Treasuries Snap 3-Day Decline as Fed’s Powell Backs Bond-Buying

(Bloomberg) -- Treasuries halted a three-day decline as Federal Reserve Governor Jerome Powell said the central bank will probably push on with stimulative policy for some time.

U.S. debt rose before Fed Bank of Boston President Eric Rosengren speaks in Boston as investors weigh when the central bank will slow its $85 billion in monthly bond purchases. The U.S. Treasury Department said it will borrow about 13 percent more this quarter than it projected three months ago because of a higher estimate for the country’s cash balance on Dec. 31.

“We are clearly in still in a downward trending yield market, as investors have been totally dominated by Federal Reserve concerns,” said Dan Greenhaus, chief global strategist in New York at broker-dealer BTIG LLC. “We have settled at these levels as the hurdles for lower yields from here get higher. The market will remain very data dependent until we get more clarification from the Fed.”

The U.S. 10-year note yield fell two basis points, or 0.02 percentage point, to 2.60 percent at 3:26 p.m. in New York, according to Bloomberg Bond Trader prices. The 2.5 percent note due August 2023 rose 5/32, or $1.56 per $1,000 face amount, to 99 1/8. The yield climbed to 2.63 percent on Nov. 1, the highest level since Oct. 17.

Borrowing Plans

Issuance of net marketable debt will be $266 billion in the October-to-December period, compared with $235 billion initially forecast on July 29, the department said today in Washington. At the end of December, the Treasury will have $140 billion in cash, versus $80 billion expected before.

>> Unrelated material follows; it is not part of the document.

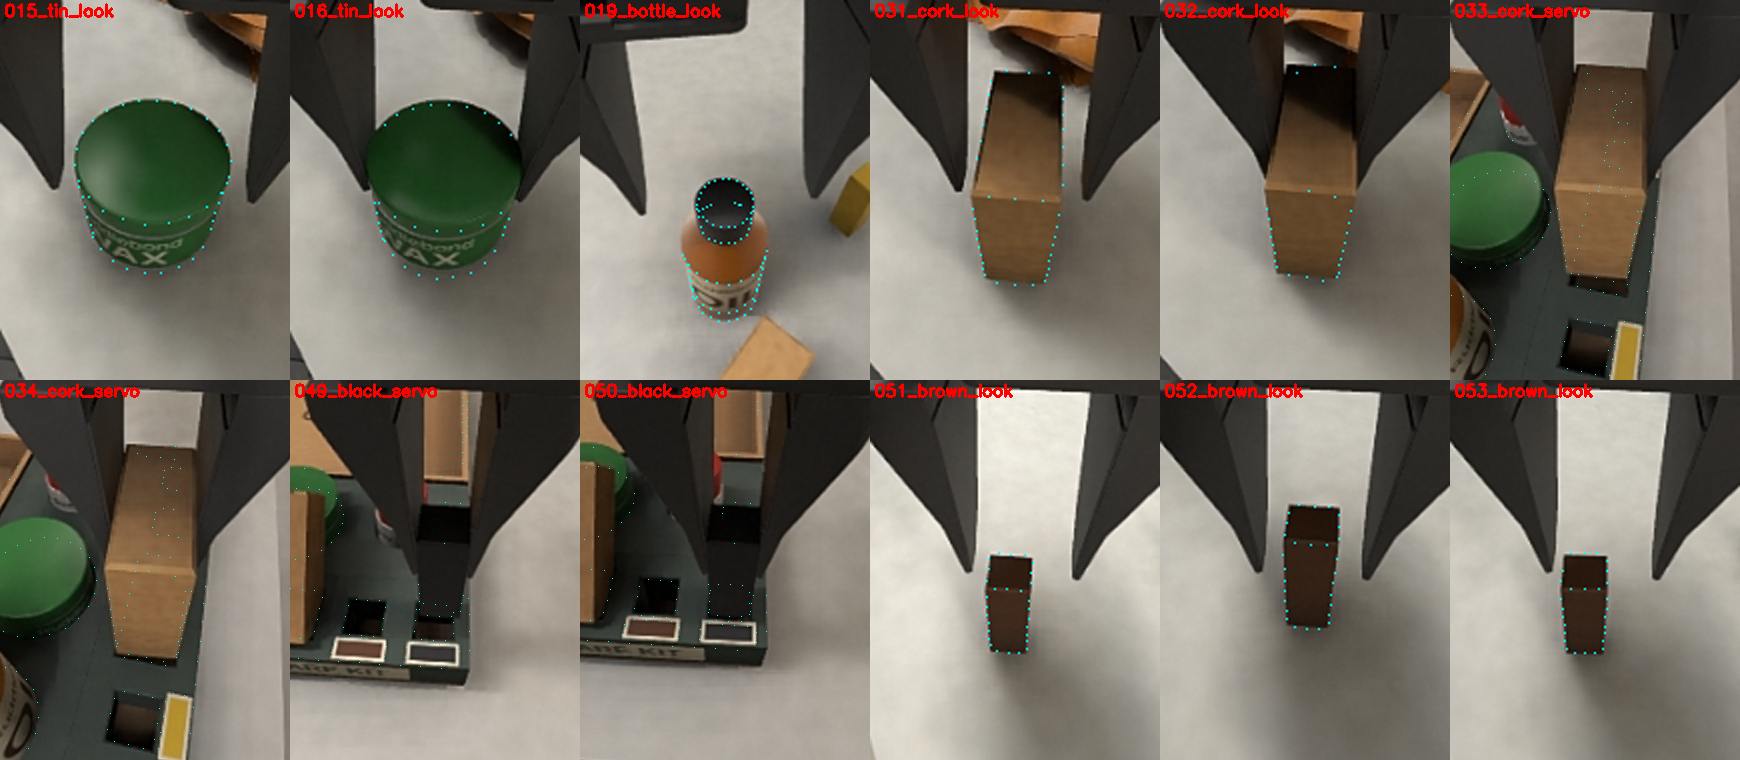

On Nov. 6, the U.S. will announce the amount it will sell in three-, 10-and 30-year debt on three consecutive days starting Nov. 12.

The Treasury is planning to sell the first floating-rate notes at the end of January to expand its investor base and limit borrowing costs, according to a July 31 statement. The sales would be the first added U.S. government debt security since Treasury Inflation-Protected Securities were introduced in 1997.

The central bank bought $3.7 billion of Treasuries maturing from August 2019 to June 2020 today.

“Monetary policy in the United States is likely to remain highly accommodative for some time,” Powell said today in a speech in San Francisco. “The timing of this moderation in the pace of purchases is necessarily uncertain, as it depends on the evolution of the economy.”

Higher Yields

The 10-year yield climbed 11 basis points last week, the most since the period ended Sept. 6, as Fed Bank of St. Louis President James Bullard said the improvement in the labor market could warrant a cut in the central bank’s stimulus program. Fed Bank of Dallas President Richard Fisher said the central bank should resume normal monetary policy as soon as possible.

“I am not a proponent of ever-increasing government spending,” Fisher said in the partial text of a speech in Sydney. “I mention this simply to illustrate a point: Unlike in most recoveries, government has played a countercyclical, suppressive role. The inability of our government to get its act together has countered the pro-cyclical policy of the Federal Reserve.”

A Bloomberg survey of analysts taken from Oct. 17-18 forecast the Fed will taper bond purchases in March, later than previous surveys indicated, after the government’s 16-day partial closure dented economic-growth estimates. The central bank unexpectedly refrained from reducing stimulus in September.

“Prices are fairly neutral here as everyone will be focusing on payrolls at the end of the week to get some clarity,” said Sean Murphy, a trader at Societe Generale SA in New York, one of the 21 primary dealers that trade with the Fed.

Economic Reports

A report Nov. 8 is forecast to show the U.S. added 120,000 jobs in October, compared with 148,000 the previous month.

U.S. factory orders rose by 1.7 percent in September after falling 0.1 percent the previous month. The forecast was for an increase of 1.8 percent, according to a Bloomberg survey of economists.

Companies on the Standard & Poor’s 500 Index have posted earnings per share that were the equivalent of 5.98 percent of their stock prices, data compiled by Bloomberg show. The difference between the earnings yield and the 10-year Treasury yield was 3.36 percentage points. It narrowed to 3.25 on Sept. 10, the least since May 2011, signaling either stocks may be overvalued, Treasuries are relatively undervalued, or both.

Earnings per share gains are “due to lower taxes, lower interest rates, and share buybacks?” Bill Gross, co-chief investment officer of Pacific Investment Management Co. and manager of the world’s biggest bond mutual fund, wrote in a comment on Twitter. “These trends are long in the tooth.”

Deutsche Bank AG was one of the few companies surveyed by Bloomberg in January to correctly predict the worst rout in the U.S. Treasury market since 2009. Now, Germany’s largest lender says it’s time to buy.

“The economy isn’t growing as strongly as we’d hoped,” Dominic Konstam, the New York-based global head of interest-rate research at Deutsche Bank, said in a telephone interview on Oct. 28, one day before a measure of U.S. consumer confidence plunged by the most in more than two years.